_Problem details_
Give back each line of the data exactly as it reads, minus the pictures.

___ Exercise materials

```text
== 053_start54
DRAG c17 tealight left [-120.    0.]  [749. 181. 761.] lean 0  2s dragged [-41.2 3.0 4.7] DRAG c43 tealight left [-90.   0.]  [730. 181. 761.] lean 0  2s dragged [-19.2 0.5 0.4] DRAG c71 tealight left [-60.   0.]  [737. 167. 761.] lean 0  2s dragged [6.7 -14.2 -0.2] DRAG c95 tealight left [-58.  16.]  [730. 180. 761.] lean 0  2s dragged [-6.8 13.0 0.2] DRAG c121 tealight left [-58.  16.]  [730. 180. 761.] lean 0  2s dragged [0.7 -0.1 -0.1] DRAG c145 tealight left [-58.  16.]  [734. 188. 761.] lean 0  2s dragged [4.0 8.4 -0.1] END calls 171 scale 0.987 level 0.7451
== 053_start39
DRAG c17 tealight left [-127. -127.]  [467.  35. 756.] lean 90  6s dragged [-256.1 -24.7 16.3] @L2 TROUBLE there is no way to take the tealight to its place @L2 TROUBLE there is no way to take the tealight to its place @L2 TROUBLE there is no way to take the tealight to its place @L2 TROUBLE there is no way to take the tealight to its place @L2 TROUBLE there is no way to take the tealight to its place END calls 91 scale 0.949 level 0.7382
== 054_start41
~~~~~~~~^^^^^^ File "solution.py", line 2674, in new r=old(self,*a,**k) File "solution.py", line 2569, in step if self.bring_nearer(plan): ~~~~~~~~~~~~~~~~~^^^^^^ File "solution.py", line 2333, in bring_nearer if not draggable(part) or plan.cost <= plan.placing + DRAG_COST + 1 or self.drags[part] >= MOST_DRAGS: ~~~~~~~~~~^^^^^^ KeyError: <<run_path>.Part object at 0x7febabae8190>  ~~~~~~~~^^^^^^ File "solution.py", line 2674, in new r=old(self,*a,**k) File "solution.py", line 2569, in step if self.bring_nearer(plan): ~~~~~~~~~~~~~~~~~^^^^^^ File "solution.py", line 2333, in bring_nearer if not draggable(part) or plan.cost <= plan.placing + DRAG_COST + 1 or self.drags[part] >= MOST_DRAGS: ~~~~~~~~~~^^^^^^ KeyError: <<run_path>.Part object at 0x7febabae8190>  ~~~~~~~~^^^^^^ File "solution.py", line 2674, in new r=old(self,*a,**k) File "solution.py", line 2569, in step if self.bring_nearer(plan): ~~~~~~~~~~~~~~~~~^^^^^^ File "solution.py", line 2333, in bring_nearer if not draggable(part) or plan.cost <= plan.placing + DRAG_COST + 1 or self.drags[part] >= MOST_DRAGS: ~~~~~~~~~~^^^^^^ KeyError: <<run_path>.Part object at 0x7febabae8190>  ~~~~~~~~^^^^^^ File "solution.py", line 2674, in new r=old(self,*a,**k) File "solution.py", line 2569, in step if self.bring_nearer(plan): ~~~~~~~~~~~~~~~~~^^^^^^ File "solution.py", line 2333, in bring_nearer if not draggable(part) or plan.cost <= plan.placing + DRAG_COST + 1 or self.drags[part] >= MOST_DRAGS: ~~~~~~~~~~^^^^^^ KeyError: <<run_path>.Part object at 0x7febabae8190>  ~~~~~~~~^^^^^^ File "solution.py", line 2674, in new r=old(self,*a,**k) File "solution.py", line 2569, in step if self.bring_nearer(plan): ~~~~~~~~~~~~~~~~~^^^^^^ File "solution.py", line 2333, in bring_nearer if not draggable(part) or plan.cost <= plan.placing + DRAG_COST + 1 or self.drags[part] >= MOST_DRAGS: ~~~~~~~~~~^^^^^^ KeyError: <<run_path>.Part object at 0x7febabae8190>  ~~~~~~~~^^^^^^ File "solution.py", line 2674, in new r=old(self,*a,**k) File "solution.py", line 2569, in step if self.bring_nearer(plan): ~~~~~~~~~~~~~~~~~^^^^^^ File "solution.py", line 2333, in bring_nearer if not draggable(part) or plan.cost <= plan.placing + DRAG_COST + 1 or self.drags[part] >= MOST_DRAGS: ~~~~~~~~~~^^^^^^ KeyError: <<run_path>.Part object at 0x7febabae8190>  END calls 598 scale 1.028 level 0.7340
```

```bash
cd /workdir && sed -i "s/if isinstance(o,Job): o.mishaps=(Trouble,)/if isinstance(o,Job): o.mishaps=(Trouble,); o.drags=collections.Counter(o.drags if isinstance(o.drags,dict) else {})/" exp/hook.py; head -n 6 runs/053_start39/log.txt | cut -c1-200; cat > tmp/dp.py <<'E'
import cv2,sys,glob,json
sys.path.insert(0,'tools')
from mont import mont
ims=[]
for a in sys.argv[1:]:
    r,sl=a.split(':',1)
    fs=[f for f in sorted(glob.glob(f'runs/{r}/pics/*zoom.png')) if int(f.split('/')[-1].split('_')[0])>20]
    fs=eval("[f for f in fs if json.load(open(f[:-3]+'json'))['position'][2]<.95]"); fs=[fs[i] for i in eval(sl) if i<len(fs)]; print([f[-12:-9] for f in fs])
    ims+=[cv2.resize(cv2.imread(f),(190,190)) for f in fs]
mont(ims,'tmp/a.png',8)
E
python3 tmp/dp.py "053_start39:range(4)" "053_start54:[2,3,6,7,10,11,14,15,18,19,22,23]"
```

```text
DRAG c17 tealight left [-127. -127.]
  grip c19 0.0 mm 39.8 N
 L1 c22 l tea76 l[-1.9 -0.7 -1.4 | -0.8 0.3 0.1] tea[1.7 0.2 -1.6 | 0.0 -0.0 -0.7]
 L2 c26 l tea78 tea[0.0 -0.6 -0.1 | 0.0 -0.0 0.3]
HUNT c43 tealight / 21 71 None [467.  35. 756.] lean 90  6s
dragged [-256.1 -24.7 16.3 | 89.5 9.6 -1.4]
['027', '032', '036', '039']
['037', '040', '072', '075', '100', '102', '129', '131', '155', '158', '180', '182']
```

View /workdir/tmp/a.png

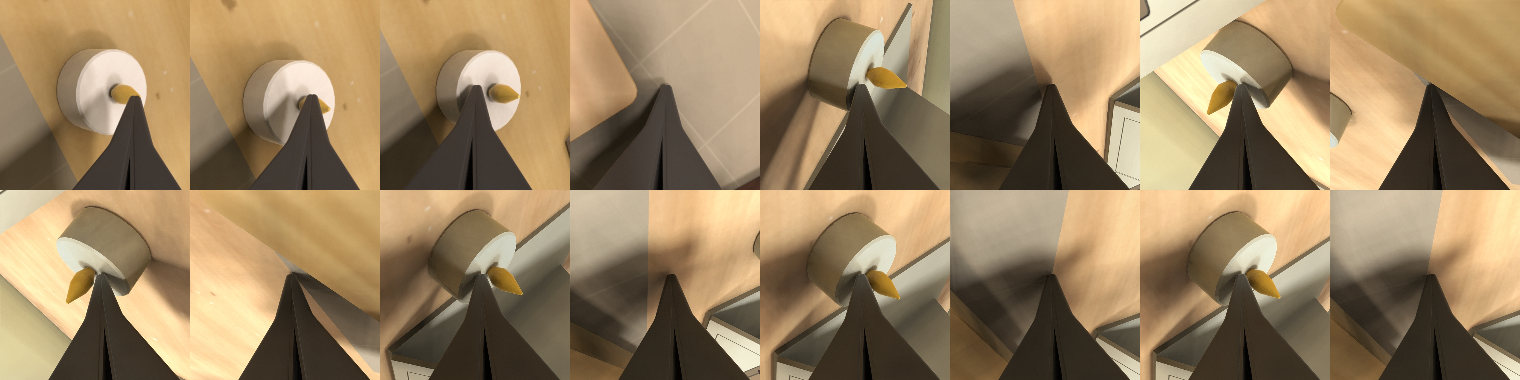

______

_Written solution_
```text
== 053_start54
DRAG c17 tealight left [-120.    0.]  [749. 181. 761.] lean 0  2s dragged [-41.2 3.0 4.7] DRAG c43 tealight left [-90.   0.]  [730. 181. 761.] lean 0  2s dragged [-19.2 0.5 0.4] DRAG c71 tealight left [-60.   0.]  [737. 167. 761.] lean 0  2s dragged [6.7 -14.2 -0.2] DRAG c95 tealight left [-58.  16.]  [730. 180. 761.] lean 0  2s dragged [-6.8 13.0 0.2] DRAG c121 tealight left [-58.  16.]  [730. 180. 761.] lean 0  2s dragged [0.7 -0.1 -0.1] DRAG c145 tealight left [-58.  16.]  [734. 188. 761.] lean 0  2s dragged [4.0 8.4 -0.1] END calls 171 scale 0.987 level 0.7451
== 053_start39
DRAG c17 tealight left [-127. -127.]  [467.  35. 756.] lean 90  6s dragged [-256.1 -24.7 16.3] @L2 TROUBLE there is no way to take the tealight to its place @L2 TROUBLE there is no way to take the tealight to its place @L2 TROUBLE there is no way to take the tealight to its place @L2 TROUBLE there is no way to take the tealight to its place @L2 TROUBLE there is no way to take the tealight to its place END calls 91 scale 0.949 level 0.7382
== 054_start41
~~~~~~~~^^^^^^ File "solution.py", line 2674, in new r=old(self,*a,**k) File "solution.py", line 2569, in step if self.bring_nearer(plan): ~~~~~~~~~~~~~~~~~^^^^^^ File "solution.py", line 2333, in bring_nearer if not draggable(part) or plan.cost <= plan.placing + DRAG_COST + 1 or self.drags[part] >= MOST_DRAGS: ~~~~~~~~~~^^^^^^ KeyError: <<run_path>.Part object at 0x7febabae8190>  ~~~~~~~~^^^^^^ File "solution.py", line 2674, in new r=old(self,*a,**k) File "solution.py", line 2569, in step if self.bring_nearer(plan): ~~~~~~~~~~~~~~~~~^^^^^^ File "solution.py", line 2333, in bring_nearer if not draggable(part) or plan.cost <= plan.placing + DRAG_COST + 1 or self.drags[part] >= MOST_DRAGS: ~~~~~~~~~~^^^^^^ KeyError: <<run_path>.Part object at 0x7febabae8190>  ~~~~~~~~^^^^^^ File "solution.py", line 2674, in new r=old(self,*a,**k) File "solution.py", line 2569, in step if self.bring_nearer(plan): ~~~~~~~~~~~~~~~~~^^^^^^ File "solution.py", line 2333, in bring_nearer if not draggable(part) or plan.cost <= plan.placing + DRAG_COST + 1 or self.drags[part] >= MOST_DRAGS: ~~~~~~~~~~^^^^^^ KeyError: <<run_path>.Part object at 0x7febabae8190>  ~~~~~~~~^^^^^^ File "solution.py", line 2674, in new r=old(self,*a,**k) File "solution.py", line 2569, in step if self.bring_nearer(plan): ~~~~~~~~~~~~~~~~~^^^^^^ File "solution.py", line 2333, in bring_nearer if not draggable(part) or plan.cost <= plan.placing + DRAG_COST + 1 or self.drags[part] >= MOST_DRAGS: ~~~~~~~~~~^^^^^^ KeyError: <<run_path>.Part object at 0x7febabae8190>  ~~~~~~~~^^^^^^ File "solution.py", line 2674, in new r=old(self,*a,**k) File "solution.py", line 2569, in step if self.bring_nearer(plan): ~~~~~~~~~~~~~~~~~^^^^^^ File "solution.py", line 2333, in bring_nearer if not draggable(part) or plan.cost <= plan.placing + DRAG_COST + 1 or self.drags[part] >= MOST_DRAGS: ~~~~~~~~~~^^^^^^ KeyError: <<run_path>.Part object at 0x7febabae8190>  ~~~~~~~~^^^^^^ File "solution.py", line 2674, in new r=old(self,*a,**k) File "solution.py", line 2569, in step if self.bring_nearer(plan): ~~~~~~~~~~~~~~~~~^^^^^^ File "solution.py", line 2333, in bring_nearer if not draggable(part) or plan.cost <= plan.placing + DRAG_COST + 1 or self.drags[part] >= MOST_DRAGS: ~~~~~~~~~~^^^^^^ KeyError: <<run_path>.Part object at 0x7febabae8190>  END calls 598 scale 1.028 level 0.7340
```

```bash
cd /workdir && sed -i "s/if isinstance(o,Job): o.mishaps=(Trouble,)/if isinstance(o,Job): o.mishaps=(Trouble,); o.drags=collections.Counter(o.drags if isinstance(o.drags,dict) else {})/" exp/hook.py; head -n 6 runs/053_start39/log.txt | cut -c1-200; cat > tmp/dp.py <<'E'
import cv2,sys,glob,json
sys.path.insert(0,'tools')
from mont import mont
ims=[]
for a in sys.argv[1:]:
    r,sl=a.split(':',1)
    fs=[f for f in sorted(glob.glob(f'runs/{r}/pics/*zoom.png')) if int(f.split('/')[-1].split('_')[0])>20]
    fs=eval("[f for f in fs if json.load(open(f[:-3]+'json'))['position'][2]<.95]"); fs=[fs[i] for i in eval(sl) if i<len(fs)]; print([f[-12:-9] for f in fs])
    ims+=[cv2.resize(cv2.imread(f),(190,190)) for f in fs]
mont(ims,'tmp/a.png',8)
E
python3 tmp/dp.py "053_start39:range(4)" "053_start54:[2,3,6,7,10,11,14,15,18,19,22,23]"
```

```text
DRAG c17 tealight left [-127. -127.]
  grip c19 0.0 mm 39.8 N
 L1 c22 l tea76 l[-1.9 -0.7 -1.4 | -0.8 0.3 0.1] tea[1.7 0.2 -1.6 | 0.0 -0.0 -0.7]
 L2 c26 l tea78 tea[0.0 -0.6 -0.1 | 0.0 -0.0 0.3]
HUNT c43 tealight / 21 71 None [467.  35. 756.] lean 90  6s
dragged [-256.1 -24.7 16.3 | 89.5 9.6 -1.4]
['027', '032', '036', '039']
['037', '040', '072', '075', '100', '102', '129', '131', '155', '158', '180', '182']
```

View /workdir/tmp/a.png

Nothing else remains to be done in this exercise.